All the characters in A Walk are almost too easy to identify: each personality wears a simple, colorful, unmistakable tag. Rivera is always bumming a cigarette; Windy is composing an unwritten letter to his sister; Archimbeau is forever grumbling about the coming Battle of Tibet; two other privates are always discussing Satevepost art. This rigid apportioning of words and mannerisms makes each character seem oddly single-faceted. The conversations never get beyond the starting line and the story of the marching men becomes an interlocking series of running gags.

Dana Andrews, as a sergeant who finds himself in command of the platoon, is notable for a quiet, forceful performance. In spite of the artiness of its presentation, the film has excitement and some feeling of reality. But for all its brave effort, A Walk never succeeds in being much more than a chamber-music arrangement of All Quiet on the Western Front.

Snafu (Columbia) is a comedy about a boy who lied to the recruiting office to get into the Army and then became a problem-veteran at the age of 15½. His return from the wars throws his family into a farcical uproar. Snafu may well be the first in a long line of comedies about returning soldiers. The fact that this film's hero is extraordinarily young makes most of the humor fresh and innocent, and the occasional pathos effective. Actor Conrad Janis, a 17-year-old screen newcomer, scowls as Ronald, the veteran; the late Robert Benchley is affable as the harassed father.

Ronnie returns from the South Pacific with a bagful of gruesome trophies, a disenchanted view of marriage and highly developed skill at judo. When a jovial Legionnaire slaps him on the back, Ronnie, with an automatic judo reflex, tosses him over one shoulder. When a plane passes over the house during a scene of young love, Ronnie grabs his girl and ducks for shelter. The film finally degenerates into a routine addition to, the Henry Aldrich plot.

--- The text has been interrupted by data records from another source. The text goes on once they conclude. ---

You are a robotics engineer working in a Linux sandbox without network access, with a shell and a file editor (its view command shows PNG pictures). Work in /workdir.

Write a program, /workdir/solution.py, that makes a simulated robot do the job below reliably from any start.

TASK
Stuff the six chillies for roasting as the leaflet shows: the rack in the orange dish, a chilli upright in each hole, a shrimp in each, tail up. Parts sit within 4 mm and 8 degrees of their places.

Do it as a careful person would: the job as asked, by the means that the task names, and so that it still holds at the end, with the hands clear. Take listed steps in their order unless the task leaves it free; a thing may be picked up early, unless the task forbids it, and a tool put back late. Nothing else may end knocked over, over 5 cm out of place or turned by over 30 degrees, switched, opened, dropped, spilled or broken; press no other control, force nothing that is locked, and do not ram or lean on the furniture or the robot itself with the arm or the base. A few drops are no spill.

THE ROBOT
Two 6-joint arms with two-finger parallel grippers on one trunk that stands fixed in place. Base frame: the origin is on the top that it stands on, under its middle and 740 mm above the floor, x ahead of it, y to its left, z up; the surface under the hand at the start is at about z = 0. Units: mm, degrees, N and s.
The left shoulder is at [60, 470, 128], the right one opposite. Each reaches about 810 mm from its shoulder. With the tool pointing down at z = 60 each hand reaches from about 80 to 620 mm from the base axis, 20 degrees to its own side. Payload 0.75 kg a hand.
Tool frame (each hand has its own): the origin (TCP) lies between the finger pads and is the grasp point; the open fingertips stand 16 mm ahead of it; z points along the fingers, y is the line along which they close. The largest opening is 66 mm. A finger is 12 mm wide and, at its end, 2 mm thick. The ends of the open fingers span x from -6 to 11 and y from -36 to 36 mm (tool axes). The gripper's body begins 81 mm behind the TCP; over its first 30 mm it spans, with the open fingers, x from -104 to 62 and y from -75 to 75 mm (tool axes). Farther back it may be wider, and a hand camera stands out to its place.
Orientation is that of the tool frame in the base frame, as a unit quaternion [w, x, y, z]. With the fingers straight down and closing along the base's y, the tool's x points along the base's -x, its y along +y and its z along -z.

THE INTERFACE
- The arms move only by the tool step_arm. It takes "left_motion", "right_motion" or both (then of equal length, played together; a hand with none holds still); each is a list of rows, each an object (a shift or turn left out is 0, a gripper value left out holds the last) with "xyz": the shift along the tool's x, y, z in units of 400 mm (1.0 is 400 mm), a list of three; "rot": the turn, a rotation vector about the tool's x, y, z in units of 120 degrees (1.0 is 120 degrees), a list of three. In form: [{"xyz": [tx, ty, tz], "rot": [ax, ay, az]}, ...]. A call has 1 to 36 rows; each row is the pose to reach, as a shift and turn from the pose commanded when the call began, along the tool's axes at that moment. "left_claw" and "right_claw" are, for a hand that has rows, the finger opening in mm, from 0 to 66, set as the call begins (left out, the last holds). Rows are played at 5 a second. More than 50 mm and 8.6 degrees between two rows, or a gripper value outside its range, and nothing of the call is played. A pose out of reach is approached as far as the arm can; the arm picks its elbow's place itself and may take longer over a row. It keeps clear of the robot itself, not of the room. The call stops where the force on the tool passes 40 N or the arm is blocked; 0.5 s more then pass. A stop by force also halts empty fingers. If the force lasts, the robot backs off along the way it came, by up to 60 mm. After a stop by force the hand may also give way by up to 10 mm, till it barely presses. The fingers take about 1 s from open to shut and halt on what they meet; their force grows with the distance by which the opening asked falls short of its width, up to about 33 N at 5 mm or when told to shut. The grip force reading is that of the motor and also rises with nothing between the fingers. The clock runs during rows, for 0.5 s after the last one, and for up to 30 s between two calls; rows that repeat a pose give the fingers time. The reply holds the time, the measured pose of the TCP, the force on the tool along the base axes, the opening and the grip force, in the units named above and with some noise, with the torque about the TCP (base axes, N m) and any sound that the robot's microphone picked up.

Originally a stage play, Snafu tends to be cramped and stagey in its action. Most of the difficulties take place inside Ronnie's house, in a typical stage living room with a French door back center, leading to a patio and thence to oblivion. One good stage trick is kept: a hypochondriac grandmother, never seen by the audience, raps fiercely on the floor of her bedroom whenever she wants attention.

San Antonio (Warner) is a cow-country version of Robin Hood, doubly glamorized by Errol Flynn and Technicolor.